SuperMicro experienced growth of almost 134% for the fourth quarter of 2025 with revenue of $11.7bn, which means it accounts for over 9% of the global server market. Dell was ahead with 10% market share and revenue of $12.6bn, while Chinese manufacturer IEIT Systems took the third spot, with revenue of $5.2bn and a 4% market share ahead of Lenovo, which posted revenue of $5.1bn, and HPE ($3.9bn).
“The race for AI [artificial intelligence] adoption is settling the market pace, and with companies starving for infrastructure looking not only at GPUs [graphics processing units], but also consuming more CPUs [central processing units] among other components in order to feed their needs, we are going to see more price pressures, and that may impact on market dynamics with less units but higher average selling prices going forward,” said Juan Seminara, research director of Worldwide Enterprise Infrastructure Trackers at IDC.
IDC noted that volatile increasing prices on certain components such as GPUs, dynamic random access memory (DRAM) and solid state drives (SSDs) has meant that some companies have been trying to secure prices ahead while the industry is accommodating to the new reality. It predicted that the impact of this price volatility could be hitting harder during 2026 as demand keeps outpacing service capacity in the near term.
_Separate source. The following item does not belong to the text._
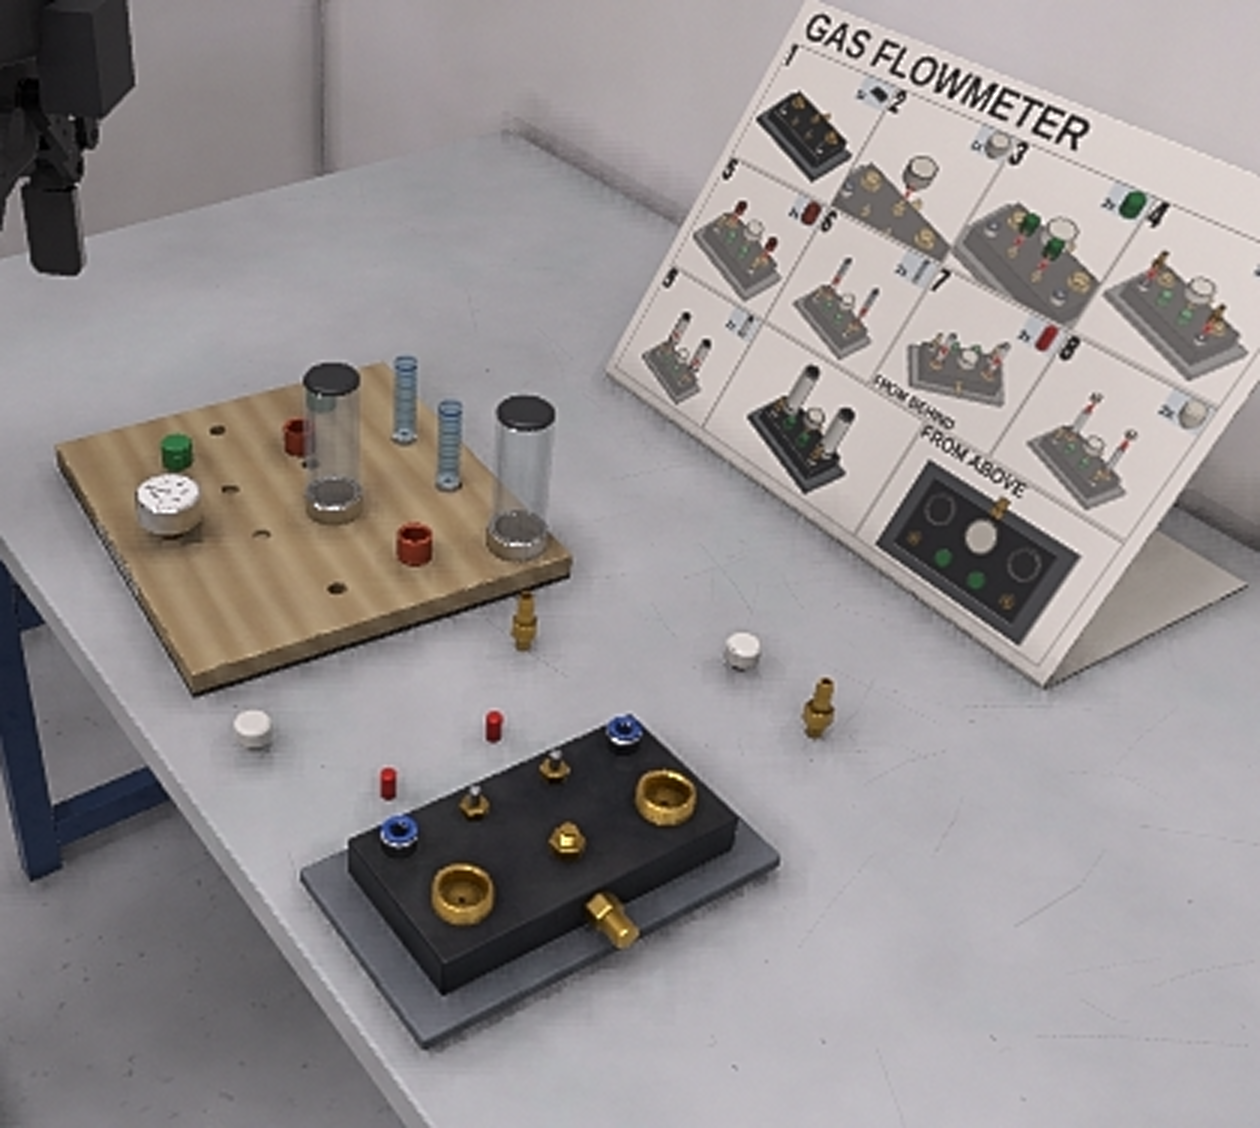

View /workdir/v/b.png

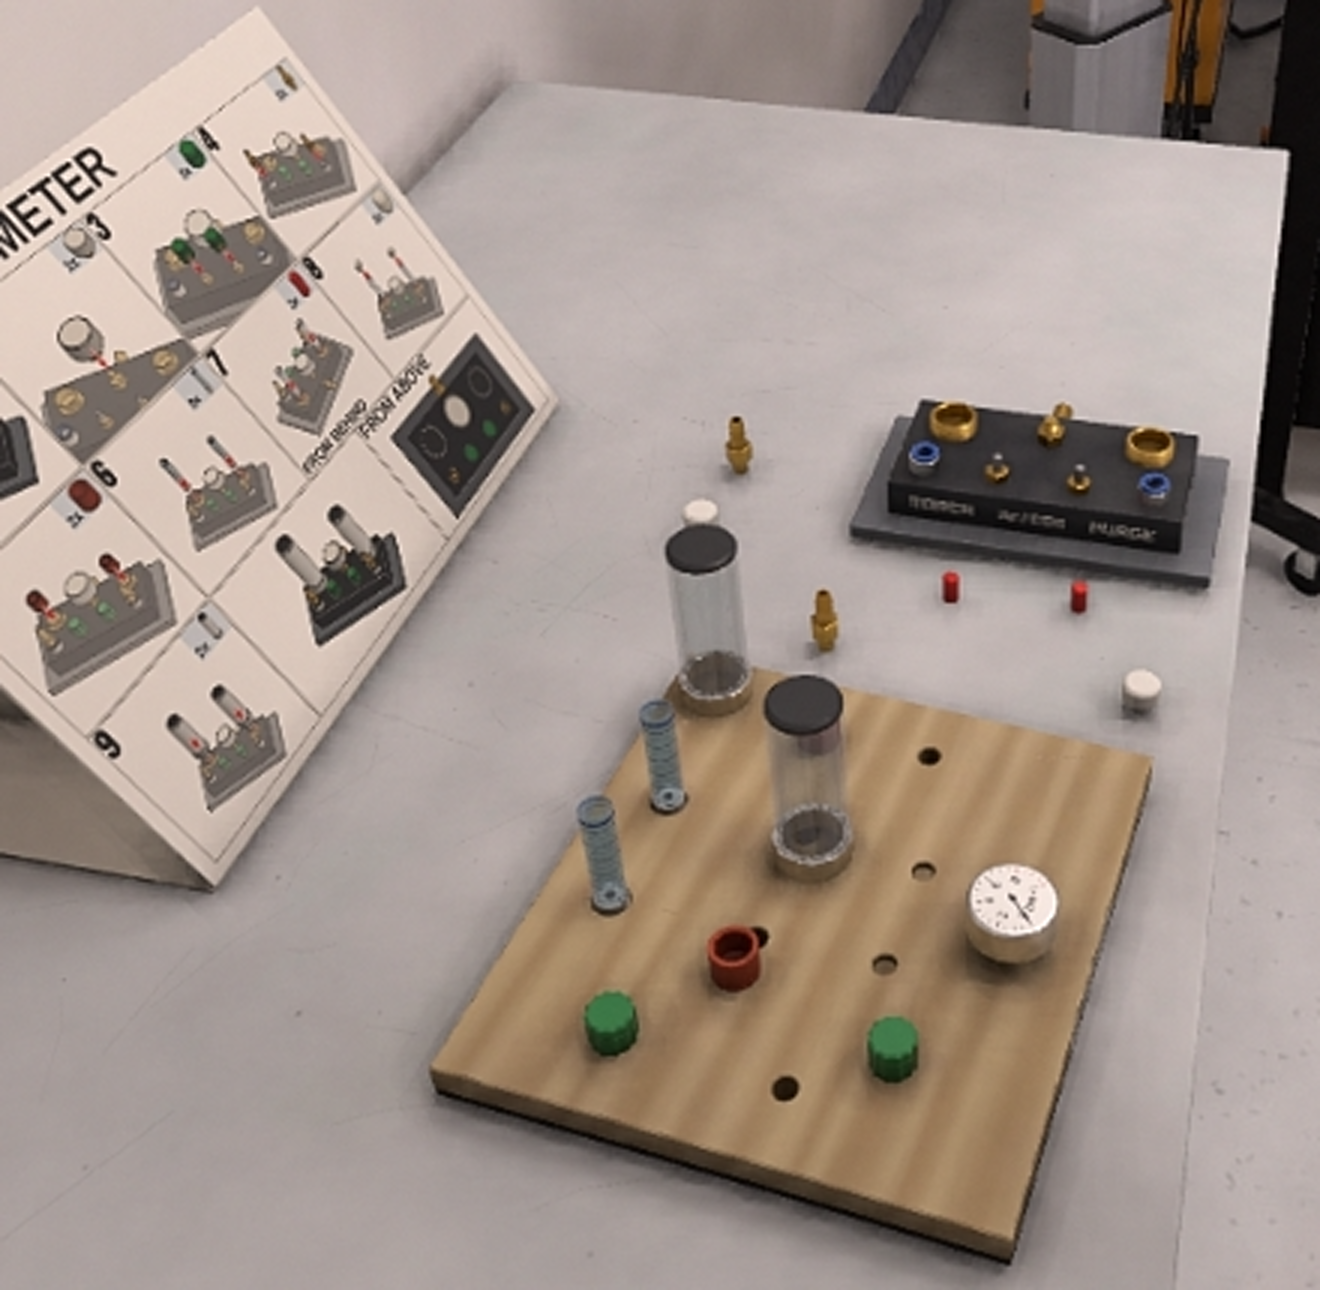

Besides Dell, the established server makers seem to be losing ground in the server market. But they appear to be looking at a new market opportunity being pushed by chipmaker AMD, which is the deployment of on-premise PC servers optimised to run agentic AI.
In a bid to entice IT buyers away from cloud-based AI hardware, AMD has unveiled what it sees as a new category of PC called Agent Computers. In a post on the AMD website, the company described how to run OpenClaw, the open source AI agent, locally on AMD Ryzen AI Max+ processors and Radeon GPUs using a Windows 11 PC with the Windows Subsystem for Linux (WSL).
AMD said the PC system configured with 128GB unified memory is capable of running “cloud-quality AI agent workloads efficiently” using OpenClaw. According to its own benchmark data, with the Qwen 3.5 35B A3B model, the system delivers around 45 tokens per second and processes 10,000 input tokens in about 19.5 seconds. AMD said the configuration supports a maximum context window of 260,000 tokens, and can run up to six agents concurrently, which it said means it is able to deliver scalable local AI experimentation while maintaining strong responsiveness on consumer hardware.
AMD sees such a system running autonomously rather like the pre-cloud era branch office servers, handling tasks sent by users through a browser user interface on another Windows PC, or via Slack or WhatsApp.
PC makers that have “agent-ready” PCs include HP, Lenovo and Asus. The IDC figures show that revenue for servers with an embedded GPU in the fourth quarter of 2025 grew 59.1% year-over-year, representing more than half of the total server market revenue.
The AMD Ryzen AI Max+ has an integrated GPU, and is currently one of the processor options for PCs certified as Copilot+ devices. While these devices are either laptops or desktop PCs with monitors, AMD’s Agent Computer appears to be positioned as more of a traditional desktop Windows PC running as a server, without a screen or keyboard. The setup AMD provides is optimised to run LM Studio. This uses Ubuntu on the WSL to provide access to large language models, which then work with an OpenClaw server running locally on the same hardware.